Foto recursivaCuentan de aquel abuelo que nunca había sido ingresado en un hospital que un día, ya muy mayor, cuando por fin lo ingresaron por un asunto menor, él entendió que ir a aquel lugar lleno de gente enferma era el preludio de la muerte. Y visto lo visto, se murió. Se contagió del ambiente, de las sensaciones, de la conversación alrededor de la enfermedad y comprendió que allí una opción muy lógica era morirse. Y lo hizo.

Hoy en día esta parte del sur de Islandia se mueve al ritmo de la crisis y los recortes presupuestarios del Gobierno. No hay dinero. No hay iniciativa. No hay proyectos. No hay apuesta. Todos esperando que sea otro quien tire la primera piedra para iniciar el movimiento de cambio de tendencia. Mientras tanto, continúa el trabajo de los enterradores de ilusiones: qué mal está todo.

Hubo un montón de años en que vivimos en período de bonanza económica. Como es fácil acostumbrarse a lo bueno, seguro que hubo mucha gente que pensó que eso era “lo normal”. Lo normal era, en las cooperativas, un buen retorno a causa de unos resultados bien majos que, por qué no, también permitían ingresar “pagas extras” por consecución de ciertos objetivos santificados por la cuenta de resultados. Los números eran los que eran. Y de ahí la ficción de que siempre pudiera ser así. Fue, es y será de humanos dejarse llevar por lo bueno.

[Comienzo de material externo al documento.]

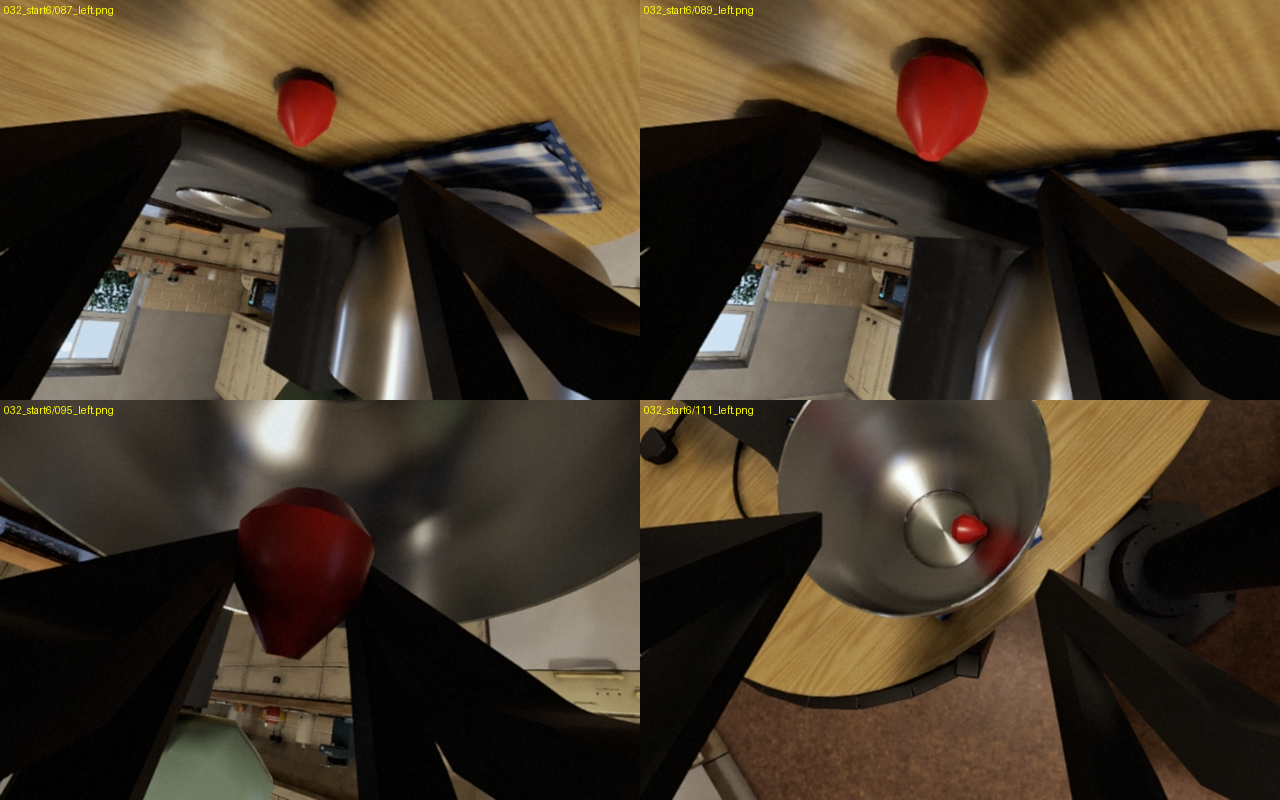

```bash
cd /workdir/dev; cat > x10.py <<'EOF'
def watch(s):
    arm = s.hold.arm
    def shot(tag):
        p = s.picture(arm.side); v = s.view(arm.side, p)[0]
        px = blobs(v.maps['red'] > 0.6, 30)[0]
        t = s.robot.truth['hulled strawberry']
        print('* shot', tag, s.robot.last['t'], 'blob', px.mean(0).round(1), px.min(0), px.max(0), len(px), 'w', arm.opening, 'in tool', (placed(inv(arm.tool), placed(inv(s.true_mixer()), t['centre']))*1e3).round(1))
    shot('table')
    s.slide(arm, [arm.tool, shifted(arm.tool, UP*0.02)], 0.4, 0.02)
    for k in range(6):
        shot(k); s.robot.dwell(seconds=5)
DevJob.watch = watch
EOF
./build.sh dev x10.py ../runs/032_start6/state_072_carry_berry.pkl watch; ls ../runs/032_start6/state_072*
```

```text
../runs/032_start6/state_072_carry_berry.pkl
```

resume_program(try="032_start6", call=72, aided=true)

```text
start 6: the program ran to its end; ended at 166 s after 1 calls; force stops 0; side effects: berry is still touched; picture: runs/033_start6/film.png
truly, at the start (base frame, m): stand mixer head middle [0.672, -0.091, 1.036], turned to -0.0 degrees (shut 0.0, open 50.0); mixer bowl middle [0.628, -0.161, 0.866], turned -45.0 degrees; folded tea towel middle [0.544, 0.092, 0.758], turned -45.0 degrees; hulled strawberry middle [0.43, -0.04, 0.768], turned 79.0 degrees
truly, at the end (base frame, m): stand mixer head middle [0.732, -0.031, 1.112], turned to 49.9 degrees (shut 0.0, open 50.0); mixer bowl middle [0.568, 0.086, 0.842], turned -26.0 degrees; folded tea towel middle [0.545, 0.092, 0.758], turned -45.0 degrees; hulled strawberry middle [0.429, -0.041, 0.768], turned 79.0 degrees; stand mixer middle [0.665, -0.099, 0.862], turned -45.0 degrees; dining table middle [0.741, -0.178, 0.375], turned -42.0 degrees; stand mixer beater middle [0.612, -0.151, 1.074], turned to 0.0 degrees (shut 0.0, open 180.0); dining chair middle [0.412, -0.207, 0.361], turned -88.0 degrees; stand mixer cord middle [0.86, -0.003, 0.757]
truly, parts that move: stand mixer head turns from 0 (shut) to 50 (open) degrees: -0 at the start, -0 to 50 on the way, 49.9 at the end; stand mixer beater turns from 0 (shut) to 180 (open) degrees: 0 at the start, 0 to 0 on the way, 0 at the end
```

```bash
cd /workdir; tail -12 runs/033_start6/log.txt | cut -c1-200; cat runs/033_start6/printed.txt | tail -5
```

En teoría de sistemas los círculos viciosos y virtuosos son dinámicas a las que siempre acudimos para explicar ciertos fenómenos. Más lleva a más, menos a menos; éxito conduce a éxito y fracaso a… más y peor fracaso, a más y peor estado de ánimo. Si me dices que las cosas están mal es probable que lo estén y si no me había dado cuenta es que vivo en el limbo. Gracias por hacerme caer en la cuenta. Ahora ya sé que yo también puedo estar mal. De hecho creo que ya lo estoy sintiendo. Gracias por aportarme realidad. Qué mal me va todo.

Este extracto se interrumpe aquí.